Im so sorry. I wish there was something to ease your suffering and help you with how you must be feeling. There is no adequate response I can give. If it helps please do post or email me privately and know that i will read and listen and there's no consolation anyone can offer but there is support. I really do mean that.
 

Lowlight

Well-known member
Who cares about biology anyway. You should love and care for the people who love and take care of you. It doesn't matter how you got here, because you are here now. You should love the people who love you regardless of what some biological goo tells you.
 

¯\(º_o)/¯

Well-known member
So I'm currently 19 years old and I just found out today that my life has been a lie and that I'm not who I think I am. I honestly don't know what to think at this point. I'm still having trouble believing it. As if it wasn't bad enough having my father pass away when I was 14 and going through all this depression I now find out I was someone's unwanted child. Wish I was never told about it to be honest.

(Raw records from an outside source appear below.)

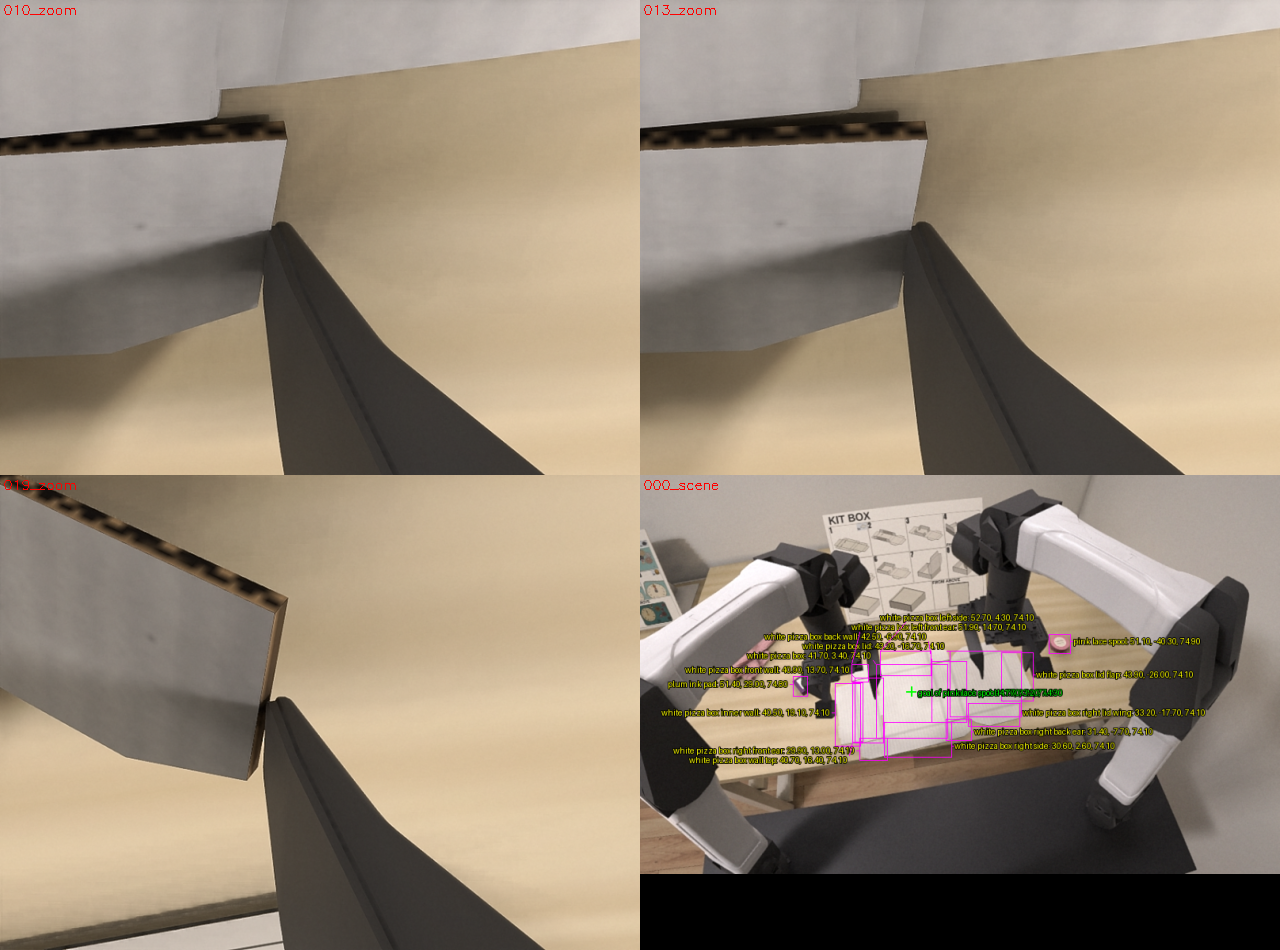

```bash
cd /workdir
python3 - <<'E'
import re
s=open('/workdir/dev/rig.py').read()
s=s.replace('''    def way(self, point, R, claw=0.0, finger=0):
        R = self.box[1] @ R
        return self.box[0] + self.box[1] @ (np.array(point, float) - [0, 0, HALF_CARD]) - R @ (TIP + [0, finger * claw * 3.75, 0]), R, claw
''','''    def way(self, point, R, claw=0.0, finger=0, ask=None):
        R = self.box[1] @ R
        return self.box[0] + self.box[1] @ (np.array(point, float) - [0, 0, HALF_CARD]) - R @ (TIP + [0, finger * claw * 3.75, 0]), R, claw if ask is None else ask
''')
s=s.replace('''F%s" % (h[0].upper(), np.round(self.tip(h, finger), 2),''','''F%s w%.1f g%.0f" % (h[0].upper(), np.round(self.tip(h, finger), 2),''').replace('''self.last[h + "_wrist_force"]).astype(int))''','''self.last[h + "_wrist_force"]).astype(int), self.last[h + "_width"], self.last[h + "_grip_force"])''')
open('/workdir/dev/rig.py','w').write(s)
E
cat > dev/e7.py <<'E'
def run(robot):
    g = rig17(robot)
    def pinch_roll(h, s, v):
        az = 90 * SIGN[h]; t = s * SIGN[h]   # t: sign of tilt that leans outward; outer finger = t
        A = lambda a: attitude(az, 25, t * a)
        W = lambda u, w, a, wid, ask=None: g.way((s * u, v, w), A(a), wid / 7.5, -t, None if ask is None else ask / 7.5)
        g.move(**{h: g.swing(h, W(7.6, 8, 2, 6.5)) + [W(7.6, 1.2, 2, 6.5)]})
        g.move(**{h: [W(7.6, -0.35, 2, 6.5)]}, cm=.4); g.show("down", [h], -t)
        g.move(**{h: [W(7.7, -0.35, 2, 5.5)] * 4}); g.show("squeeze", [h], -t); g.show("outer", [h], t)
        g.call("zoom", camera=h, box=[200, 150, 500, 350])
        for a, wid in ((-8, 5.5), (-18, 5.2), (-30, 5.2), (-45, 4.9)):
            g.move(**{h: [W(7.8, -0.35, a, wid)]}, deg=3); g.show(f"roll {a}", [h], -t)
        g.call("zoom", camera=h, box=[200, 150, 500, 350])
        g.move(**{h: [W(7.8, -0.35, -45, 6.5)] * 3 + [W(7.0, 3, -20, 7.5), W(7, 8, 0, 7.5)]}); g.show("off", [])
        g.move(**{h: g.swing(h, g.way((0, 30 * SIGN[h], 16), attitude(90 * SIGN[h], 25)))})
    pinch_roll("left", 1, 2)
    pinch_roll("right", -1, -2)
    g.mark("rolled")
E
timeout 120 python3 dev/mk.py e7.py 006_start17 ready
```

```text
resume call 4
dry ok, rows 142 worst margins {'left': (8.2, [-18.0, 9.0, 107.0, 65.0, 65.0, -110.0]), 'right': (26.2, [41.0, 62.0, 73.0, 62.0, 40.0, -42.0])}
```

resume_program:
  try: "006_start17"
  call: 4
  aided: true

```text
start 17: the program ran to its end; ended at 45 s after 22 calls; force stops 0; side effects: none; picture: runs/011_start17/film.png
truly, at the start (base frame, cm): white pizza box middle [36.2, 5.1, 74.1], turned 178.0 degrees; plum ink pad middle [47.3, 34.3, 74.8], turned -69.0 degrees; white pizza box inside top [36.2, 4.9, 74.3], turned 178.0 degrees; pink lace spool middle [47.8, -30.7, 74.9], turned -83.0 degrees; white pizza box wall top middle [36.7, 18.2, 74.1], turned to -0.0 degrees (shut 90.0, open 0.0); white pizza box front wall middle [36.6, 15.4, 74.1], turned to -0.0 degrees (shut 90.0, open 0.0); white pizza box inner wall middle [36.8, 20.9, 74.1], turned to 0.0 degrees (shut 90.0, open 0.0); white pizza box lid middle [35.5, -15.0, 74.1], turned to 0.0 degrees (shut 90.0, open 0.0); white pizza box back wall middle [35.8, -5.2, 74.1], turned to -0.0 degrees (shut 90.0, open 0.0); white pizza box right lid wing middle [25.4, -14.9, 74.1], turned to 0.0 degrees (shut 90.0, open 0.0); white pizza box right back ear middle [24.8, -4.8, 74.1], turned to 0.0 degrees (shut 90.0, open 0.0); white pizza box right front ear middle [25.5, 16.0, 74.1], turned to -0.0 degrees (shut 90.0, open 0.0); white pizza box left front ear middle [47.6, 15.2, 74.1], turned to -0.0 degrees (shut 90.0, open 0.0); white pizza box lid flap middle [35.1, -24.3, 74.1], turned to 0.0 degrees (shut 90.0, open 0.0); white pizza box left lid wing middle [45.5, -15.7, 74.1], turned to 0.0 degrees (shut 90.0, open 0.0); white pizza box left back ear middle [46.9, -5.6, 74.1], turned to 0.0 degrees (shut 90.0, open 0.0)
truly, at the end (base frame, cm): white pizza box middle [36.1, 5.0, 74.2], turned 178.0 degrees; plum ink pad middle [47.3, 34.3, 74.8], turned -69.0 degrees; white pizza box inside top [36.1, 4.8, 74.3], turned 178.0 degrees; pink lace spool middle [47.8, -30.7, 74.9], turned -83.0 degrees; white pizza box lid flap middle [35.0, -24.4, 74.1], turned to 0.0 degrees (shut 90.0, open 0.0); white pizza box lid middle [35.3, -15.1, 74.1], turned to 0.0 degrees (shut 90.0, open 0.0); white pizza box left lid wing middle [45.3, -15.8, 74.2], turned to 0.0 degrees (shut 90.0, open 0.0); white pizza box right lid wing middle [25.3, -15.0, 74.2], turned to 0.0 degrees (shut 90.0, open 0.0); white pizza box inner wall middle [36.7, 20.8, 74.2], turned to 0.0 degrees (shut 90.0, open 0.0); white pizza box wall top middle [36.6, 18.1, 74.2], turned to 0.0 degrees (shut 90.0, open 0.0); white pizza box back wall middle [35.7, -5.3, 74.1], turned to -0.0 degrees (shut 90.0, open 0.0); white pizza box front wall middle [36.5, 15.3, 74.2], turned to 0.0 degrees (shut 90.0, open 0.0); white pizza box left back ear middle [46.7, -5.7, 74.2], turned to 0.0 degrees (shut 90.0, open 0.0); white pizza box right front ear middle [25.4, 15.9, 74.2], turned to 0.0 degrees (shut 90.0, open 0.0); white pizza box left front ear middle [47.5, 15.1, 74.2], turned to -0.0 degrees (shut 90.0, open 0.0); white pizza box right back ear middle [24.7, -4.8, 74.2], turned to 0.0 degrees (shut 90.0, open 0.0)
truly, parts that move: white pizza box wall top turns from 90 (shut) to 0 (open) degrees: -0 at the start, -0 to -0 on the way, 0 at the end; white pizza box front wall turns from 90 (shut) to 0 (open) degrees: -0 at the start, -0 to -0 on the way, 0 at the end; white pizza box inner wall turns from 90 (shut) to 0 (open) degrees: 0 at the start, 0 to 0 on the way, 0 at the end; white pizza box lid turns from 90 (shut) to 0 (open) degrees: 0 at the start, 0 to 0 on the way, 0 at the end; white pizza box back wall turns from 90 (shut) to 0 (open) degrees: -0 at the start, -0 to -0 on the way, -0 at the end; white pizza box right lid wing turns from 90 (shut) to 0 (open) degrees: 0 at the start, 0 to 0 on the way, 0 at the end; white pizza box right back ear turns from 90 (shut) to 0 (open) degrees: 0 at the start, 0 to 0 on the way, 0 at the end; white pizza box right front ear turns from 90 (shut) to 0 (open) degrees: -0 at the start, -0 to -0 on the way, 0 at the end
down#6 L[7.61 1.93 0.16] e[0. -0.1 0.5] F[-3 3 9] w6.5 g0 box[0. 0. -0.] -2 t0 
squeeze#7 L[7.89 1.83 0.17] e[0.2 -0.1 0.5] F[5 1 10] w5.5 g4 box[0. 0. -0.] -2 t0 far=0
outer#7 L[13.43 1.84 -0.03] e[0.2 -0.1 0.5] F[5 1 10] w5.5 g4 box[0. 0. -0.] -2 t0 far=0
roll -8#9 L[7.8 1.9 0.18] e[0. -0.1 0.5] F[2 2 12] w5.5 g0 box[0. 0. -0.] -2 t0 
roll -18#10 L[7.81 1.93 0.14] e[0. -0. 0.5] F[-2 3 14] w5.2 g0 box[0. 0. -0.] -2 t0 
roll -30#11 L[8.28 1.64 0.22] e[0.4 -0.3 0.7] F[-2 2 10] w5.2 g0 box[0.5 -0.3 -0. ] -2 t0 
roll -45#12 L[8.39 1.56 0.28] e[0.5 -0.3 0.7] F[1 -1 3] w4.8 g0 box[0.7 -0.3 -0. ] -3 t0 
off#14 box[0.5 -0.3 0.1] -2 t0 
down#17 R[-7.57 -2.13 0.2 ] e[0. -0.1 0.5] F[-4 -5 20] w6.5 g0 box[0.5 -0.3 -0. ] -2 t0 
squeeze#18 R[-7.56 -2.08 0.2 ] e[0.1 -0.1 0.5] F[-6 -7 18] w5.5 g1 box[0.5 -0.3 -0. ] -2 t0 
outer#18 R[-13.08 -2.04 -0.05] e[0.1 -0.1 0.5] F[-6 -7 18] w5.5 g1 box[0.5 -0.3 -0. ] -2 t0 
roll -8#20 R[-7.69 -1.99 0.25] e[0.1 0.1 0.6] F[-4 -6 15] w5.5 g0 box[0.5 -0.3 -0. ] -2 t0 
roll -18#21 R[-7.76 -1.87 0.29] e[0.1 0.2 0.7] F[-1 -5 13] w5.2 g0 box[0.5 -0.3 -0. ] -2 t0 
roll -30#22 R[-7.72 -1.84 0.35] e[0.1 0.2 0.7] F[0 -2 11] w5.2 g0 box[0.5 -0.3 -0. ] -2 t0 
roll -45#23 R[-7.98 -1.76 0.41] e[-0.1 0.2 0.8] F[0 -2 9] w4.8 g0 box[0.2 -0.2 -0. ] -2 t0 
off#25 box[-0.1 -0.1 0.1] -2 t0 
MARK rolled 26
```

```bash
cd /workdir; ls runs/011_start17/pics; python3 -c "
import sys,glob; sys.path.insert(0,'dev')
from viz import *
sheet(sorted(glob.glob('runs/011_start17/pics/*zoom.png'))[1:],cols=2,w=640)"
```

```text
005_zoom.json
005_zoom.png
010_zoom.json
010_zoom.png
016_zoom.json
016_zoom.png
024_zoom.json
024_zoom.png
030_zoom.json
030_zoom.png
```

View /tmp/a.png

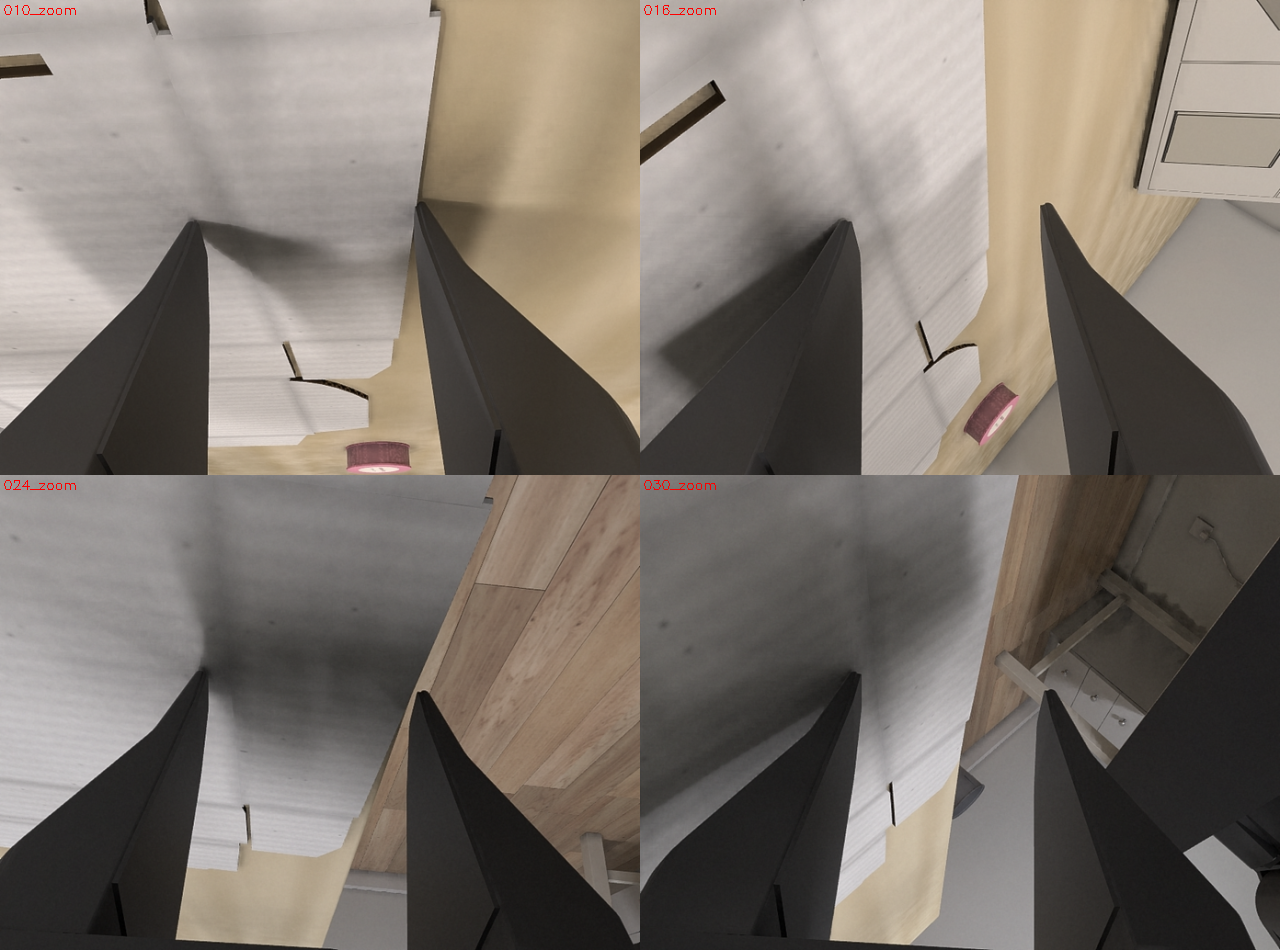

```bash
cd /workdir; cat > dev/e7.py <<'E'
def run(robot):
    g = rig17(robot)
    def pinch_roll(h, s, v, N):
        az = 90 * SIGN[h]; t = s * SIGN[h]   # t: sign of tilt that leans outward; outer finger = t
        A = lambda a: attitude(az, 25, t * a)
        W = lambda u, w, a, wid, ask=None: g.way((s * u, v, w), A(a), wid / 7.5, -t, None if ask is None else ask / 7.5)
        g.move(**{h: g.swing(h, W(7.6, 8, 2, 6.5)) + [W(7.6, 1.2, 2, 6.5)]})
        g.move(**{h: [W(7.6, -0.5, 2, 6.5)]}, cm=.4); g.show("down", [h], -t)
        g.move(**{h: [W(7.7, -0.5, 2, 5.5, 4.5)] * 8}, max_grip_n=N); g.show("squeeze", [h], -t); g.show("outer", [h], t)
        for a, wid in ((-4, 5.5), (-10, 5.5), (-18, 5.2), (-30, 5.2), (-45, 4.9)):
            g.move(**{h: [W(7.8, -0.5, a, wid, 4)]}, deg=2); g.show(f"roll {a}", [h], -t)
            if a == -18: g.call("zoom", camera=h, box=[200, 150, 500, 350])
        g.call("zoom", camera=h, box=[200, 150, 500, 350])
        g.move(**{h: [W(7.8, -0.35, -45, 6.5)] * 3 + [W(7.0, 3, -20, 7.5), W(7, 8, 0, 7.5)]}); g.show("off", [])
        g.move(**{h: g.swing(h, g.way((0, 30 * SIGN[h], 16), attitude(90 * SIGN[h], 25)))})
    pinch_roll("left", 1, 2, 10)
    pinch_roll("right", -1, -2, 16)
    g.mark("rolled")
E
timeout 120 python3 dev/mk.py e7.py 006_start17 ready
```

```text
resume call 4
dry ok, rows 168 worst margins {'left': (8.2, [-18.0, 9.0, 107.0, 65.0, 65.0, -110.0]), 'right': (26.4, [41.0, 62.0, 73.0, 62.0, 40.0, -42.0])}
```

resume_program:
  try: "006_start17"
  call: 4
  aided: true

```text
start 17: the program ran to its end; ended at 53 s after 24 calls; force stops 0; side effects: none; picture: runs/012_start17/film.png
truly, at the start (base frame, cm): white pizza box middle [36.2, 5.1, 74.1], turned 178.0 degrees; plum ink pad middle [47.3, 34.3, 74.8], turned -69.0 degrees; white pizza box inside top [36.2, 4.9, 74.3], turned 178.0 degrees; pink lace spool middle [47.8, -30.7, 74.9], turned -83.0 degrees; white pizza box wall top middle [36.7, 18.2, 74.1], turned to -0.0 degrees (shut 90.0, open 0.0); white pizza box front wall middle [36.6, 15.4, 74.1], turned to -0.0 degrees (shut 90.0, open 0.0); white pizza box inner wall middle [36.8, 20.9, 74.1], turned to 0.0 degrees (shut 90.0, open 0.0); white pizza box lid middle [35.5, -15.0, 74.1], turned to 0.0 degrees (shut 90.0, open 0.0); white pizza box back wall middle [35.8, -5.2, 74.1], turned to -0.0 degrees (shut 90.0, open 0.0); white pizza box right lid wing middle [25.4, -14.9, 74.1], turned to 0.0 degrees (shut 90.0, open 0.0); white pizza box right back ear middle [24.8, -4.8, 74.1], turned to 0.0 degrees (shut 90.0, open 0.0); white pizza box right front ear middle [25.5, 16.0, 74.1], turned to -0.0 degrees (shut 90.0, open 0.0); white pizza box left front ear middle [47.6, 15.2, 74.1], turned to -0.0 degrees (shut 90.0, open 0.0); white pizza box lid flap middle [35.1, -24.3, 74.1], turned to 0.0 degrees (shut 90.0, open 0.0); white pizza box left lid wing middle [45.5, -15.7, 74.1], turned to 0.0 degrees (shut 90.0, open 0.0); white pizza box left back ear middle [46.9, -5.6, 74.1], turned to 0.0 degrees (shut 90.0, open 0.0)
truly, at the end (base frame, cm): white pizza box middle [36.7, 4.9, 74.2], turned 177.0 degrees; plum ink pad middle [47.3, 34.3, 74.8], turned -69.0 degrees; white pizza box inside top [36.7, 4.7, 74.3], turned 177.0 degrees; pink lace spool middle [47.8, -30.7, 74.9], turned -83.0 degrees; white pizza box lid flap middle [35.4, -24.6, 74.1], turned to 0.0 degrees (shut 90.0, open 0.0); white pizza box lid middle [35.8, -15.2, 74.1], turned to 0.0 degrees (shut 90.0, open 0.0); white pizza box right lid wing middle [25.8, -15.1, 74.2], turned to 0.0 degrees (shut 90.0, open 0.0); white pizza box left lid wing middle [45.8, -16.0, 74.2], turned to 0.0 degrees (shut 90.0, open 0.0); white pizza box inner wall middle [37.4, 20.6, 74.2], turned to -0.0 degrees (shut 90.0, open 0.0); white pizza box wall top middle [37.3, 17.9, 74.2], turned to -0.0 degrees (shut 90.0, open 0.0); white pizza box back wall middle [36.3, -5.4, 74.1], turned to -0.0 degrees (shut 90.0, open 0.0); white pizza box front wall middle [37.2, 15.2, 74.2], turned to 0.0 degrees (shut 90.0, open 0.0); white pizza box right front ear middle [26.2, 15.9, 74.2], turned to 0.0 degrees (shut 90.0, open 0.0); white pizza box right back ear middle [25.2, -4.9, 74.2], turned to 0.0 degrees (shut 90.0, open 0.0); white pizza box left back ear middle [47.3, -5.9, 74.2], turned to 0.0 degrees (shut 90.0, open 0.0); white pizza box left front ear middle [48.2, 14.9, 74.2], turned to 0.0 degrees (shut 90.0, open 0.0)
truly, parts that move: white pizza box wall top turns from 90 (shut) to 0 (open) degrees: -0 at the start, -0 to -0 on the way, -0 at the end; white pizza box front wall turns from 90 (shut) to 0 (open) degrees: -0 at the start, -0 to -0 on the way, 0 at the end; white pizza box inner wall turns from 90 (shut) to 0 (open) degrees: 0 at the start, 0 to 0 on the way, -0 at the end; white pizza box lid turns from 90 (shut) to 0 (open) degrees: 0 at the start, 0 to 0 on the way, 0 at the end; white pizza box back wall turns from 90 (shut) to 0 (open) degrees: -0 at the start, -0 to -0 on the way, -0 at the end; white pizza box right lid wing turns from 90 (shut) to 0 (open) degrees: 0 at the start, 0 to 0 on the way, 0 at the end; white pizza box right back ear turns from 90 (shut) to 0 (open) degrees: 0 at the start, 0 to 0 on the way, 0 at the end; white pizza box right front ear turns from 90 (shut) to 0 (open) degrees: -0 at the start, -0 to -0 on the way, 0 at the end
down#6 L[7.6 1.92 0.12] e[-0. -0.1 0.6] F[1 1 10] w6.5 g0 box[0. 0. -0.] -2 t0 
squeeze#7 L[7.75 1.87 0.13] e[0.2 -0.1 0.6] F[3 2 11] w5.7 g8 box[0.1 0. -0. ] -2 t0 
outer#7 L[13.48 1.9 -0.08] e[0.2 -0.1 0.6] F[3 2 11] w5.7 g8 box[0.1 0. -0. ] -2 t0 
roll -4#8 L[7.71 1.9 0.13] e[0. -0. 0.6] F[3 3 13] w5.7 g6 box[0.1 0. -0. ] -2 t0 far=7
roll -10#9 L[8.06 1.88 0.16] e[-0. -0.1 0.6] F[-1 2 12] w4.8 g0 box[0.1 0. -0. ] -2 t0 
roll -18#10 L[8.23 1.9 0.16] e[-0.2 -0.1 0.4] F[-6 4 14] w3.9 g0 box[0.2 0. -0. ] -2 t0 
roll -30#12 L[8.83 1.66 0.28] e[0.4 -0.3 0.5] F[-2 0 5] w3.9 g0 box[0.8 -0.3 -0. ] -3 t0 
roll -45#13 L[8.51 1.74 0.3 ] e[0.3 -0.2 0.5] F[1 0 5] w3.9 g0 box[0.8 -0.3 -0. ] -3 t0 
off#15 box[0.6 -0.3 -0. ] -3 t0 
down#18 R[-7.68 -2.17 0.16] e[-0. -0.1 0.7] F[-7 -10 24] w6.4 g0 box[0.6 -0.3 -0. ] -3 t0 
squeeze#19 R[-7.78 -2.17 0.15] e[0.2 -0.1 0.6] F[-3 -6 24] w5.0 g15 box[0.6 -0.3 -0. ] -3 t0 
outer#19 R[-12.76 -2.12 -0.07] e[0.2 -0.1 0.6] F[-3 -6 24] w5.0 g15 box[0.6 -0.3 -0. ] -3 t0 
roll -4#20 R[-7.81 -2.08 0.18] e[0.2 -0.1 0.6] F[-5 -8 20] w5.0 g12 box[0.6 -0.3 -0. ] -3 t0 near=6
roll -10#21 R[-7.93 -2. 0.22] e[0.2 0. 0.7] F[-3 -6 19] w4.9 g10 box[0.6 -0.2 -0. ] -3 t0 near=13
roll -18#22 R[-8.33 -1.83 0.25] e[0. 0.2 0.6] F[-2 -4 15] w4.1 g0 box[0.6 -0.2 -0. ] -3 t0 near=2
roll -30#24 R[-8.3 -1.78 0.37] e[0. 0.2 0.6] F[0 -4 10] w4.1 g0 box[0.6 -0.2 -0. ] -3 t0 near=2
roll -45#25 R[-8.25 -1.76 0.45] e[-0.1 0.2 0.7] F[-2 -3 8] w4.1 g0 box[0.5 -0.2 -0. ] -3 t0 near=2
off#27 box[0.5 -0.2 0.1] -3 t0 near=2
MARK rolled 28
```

If your an unwanted child, then why did your adopted parents spend the last 19 years raising you? Im sure its not the easiest thing to deal with, but that insults the people whom spent the time to raise you as their own

Those people love you, anson sure you love them in my oppion I don't see what changes that. People will always say "blood is thicker then water" or "family is forever and friends are temperay" but that's not true in my book. It the people who show you true love and real respect that are the only ones that should matter

Sorry for being kinda harsh and poor spelling
 
What everybodys saying is fair enough.

BUT (haha you all know me)

You cant possibly expect anybody to see it that way at first glance. No amount of logic or reasoning is going to help you. If it was any of us, regardless if we'd had an AMAZING life or not, we would ALL be in shock and feel these emotions. These are all very sensible comments but its too soon. This requires compassion. We would all feel like we were missing a piece, at a loss for our identity, betrayed. And no amount of applied logic would help that. Its too soon for all that.
 

WeirdyMcGee

Well-known member
You ARE someone's wanted child - just because you aren't related by blood doesn't mean your adopted parents love you as much as any parent loves their children.
...As everyone has been saying.

You just need some time to let it sink in and to reflect on yourself.
You're still you; you just found something out that changes your family's medical history- that's all.
 
Sorry that was a litl unclear when i read it back. Apologies im still on phone. What I mean is i think everybody wants to be helpful but I dont think advice is going to be helpful. It must be such a big shock. I would imagine that it would feel like your identity had been scrambled. It would take time to process before deciding how you would feel about the situation. Initially your world would feel like a different place and the people would seem differently lit. It takes time. Nobody could ignore this thread but none of us really know what to say to help. Just sorry that youre in this difficult place. Please do feel free to discuss it or talk about it. Nobody could possibly undrstand but we will be happy to listen and offer opinion if you would like input.
 

MsBuzzkillington

Well-known member
Your whole life isn't a lie. Everything you have done up until this point has been part of who you are and things you've done and experienced.

Being given up for adopted has nothing to do with being wanted or unwanted. Sometimes the circumstances are that in which your biological mother didn't have the means to give you the best life possible. There are hundreds of different reasons why you were given up for adoption, many of which have nothing to do with whether or not your biological mom loved you.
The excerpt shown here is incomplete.